La problemática de la temporalidad de las imágenes y su devenir social y político, nos conduce hacia cuestiones relativas a las relaciones de poder y al sentido social e histórico de las imágenes. Se trata de una historicidad que puede ser pensada a la luz de los conceptos de pervivencia (nachleben) y de pathosformel desarrollados por Aby Warburg (2019). Estos conceptos dan cuenta de la relación entre memoria e imagen como posibilidad de pervivencia (nachleben) de las construcciones iconográficas a lo largo del tiempo, es decir, genealógicamente las imágenes producidas en un momento histórico son atravesadas por imbricaciones y actualizaciones que se producen entre pasado y presente, entre el recuerdo y el ahora. Esta compleja temporalidad de las imágenes y la relación social que ellas mantienen con el momento histórico devienen pathosformel, es decir, imágenes que se configuran como una forma expresiva “en la que ya no es posible distinguir entre forma y contenido ya que designa un entramado indisoluble de carga emotiva y fórmula iconográfica” (Agamben, 2008, p.129).15
Siguiendo este corpus teórico, se puede argumentar que la estatua a Baquedano se constituye, entonces, tanto en un anacronismo en el sentido estético-político, pues su creación y exhibición pública responde a criterios que son propios de una época y un momento histórico particular, en este caso finales de los años veinte en términos culturales y la dictadura del general Carlos Ibáñez del Campo en términos políticos. Por otro lado, la pervivencia (nachleben) de la estatua nos conduce a un nuevo territorio de significación, en la que es posible distinguir un conjunto de atributos sociales, estéticos y políticos que están mediados tanto por el contexto histórico como por el uso social que se hace del espacio público y no por la estatua y su valor patrimonial.
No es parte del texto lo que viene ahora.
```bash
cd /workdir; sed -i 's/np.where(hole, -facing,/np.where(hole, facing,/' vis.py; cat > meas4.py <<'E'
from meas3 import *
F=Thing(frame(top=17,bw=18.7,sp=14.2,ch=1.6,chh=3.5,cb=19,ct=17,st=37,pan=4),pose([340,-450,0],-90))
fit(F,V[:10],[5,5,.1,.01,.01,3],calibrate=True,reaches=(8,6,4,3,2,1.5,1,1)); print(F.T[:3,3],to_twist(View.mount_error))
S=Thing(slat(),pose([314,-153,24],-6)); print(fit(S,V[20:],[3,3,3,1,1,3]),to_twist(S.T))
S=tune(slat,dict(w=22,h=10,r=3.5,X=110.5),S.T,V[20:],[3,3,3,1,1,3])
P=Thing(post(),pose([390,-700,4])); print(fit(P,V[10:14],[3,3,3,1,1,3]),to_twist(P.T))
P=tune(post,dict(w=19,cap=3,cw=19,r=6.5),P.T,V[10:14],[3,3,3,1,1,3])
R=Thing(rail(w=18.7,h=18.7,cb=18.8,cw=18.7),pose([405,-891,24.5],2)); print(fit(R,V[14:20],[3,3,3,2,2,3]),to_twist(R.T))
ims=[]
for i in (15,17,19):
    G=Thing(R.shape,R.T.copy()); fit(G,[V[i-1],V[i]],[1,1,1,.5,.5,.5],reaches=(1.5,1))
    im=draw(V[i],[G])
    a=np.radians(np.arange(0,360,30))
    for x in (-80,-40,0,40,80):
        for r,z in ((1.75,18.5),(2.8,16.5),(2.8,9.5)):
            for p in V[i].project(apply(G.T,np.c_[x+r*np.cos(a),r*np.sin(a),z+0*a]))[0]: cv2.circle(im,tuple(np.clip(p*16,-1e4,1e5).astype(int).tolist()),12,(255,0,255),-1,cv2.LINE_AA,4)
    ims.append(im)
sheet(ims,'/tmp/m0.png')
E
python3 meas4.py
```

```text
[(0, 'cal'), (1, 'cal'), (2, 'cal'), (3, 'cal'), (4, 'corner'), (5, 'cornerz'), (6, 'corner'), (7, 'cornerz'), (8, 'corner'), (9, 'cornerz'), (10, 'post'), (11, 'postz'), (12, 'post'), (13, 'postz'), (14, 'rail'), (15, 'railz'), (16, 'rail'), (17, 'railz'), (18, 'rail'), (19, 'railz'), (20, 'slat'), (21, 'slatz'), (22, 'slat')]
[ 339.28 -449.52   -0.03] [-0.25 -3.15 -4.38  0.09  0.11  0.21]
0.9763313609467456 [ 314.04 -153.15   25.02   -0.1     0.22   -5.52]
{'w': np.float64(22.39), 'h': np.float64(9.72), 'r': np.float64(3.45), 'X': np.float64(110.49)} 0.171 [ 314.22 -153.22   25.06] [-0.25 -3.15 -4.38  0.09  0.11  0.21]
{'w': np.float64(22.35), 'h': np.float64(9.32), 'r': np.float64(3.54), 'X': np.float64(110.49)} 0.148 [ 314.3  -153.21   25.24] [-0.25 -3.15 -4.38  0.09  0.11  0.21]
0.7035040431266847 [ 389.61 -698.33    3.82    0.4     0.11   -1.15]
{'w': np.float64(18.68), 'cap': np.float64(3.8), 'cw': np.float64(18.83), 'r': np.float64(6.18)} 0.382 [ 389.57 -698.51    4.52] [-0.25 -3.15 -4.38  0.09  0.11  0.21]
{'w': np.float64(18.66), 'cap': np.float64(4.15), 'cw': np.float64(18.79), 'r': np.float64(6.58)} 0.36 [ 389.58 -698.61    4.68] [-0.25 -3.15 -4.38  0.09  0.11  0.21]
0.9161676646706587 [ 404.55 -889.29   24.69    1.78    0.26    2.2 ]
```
En tal sentido, la pervivencia de la estatua no se limita a un momento específico en que la imagen modifica radicalmente su significado, sino más bien es el uso y el significado social del espacio público en el que se emplaza el monumento. En términos simbólicos, históricamente este punto ha sido visto como el límite entre las dos realidades socioeconómicas que dividen el país, a la vez que durante mucho tiempo fue el lugar de confluencia de las rutas que conectaban la ciudad y, por lo tanto, un territorio de tránsito ineludible para quienes se desplazaban entre estas dos realidades. Más allá de que el desarrollo urbanístico haya modificado esa distribución, es esa condición de centralidad la que permite que, tras la dictadura, adquiera una nueva valoración simbólica cuando se convierte en un lugar de reunión para manifestaciones principalmente no políticas o como punto de partida de las marchas que recorrían la Alameda. Incluso entonces la estatua a Baquedano no era más que un pedestal, sin ninguna carga simbólica. El estallido social y la consecuente represión policial que impidió el tránsito de los manifestantes le otorgaron valor a ese espacio como lugar de lucha política. La meta de cada viernes era recuperar la plaza copada por las fuerzas del orden. Que hubiera gente encaramada en la estatua era el símbolo de que Carabineros había perdido la batalla o más bien de que se habían replegado, en un juego cíclico absurdo de represión y cesión, cuyos horarios estaban predeterminados por las fuerzas policiales y no por los niveles de violencia de la protesta. En cambio, la revalorización final de la estatua y la lucha que generó fue fruto de una reclamación pensada y no espontánea.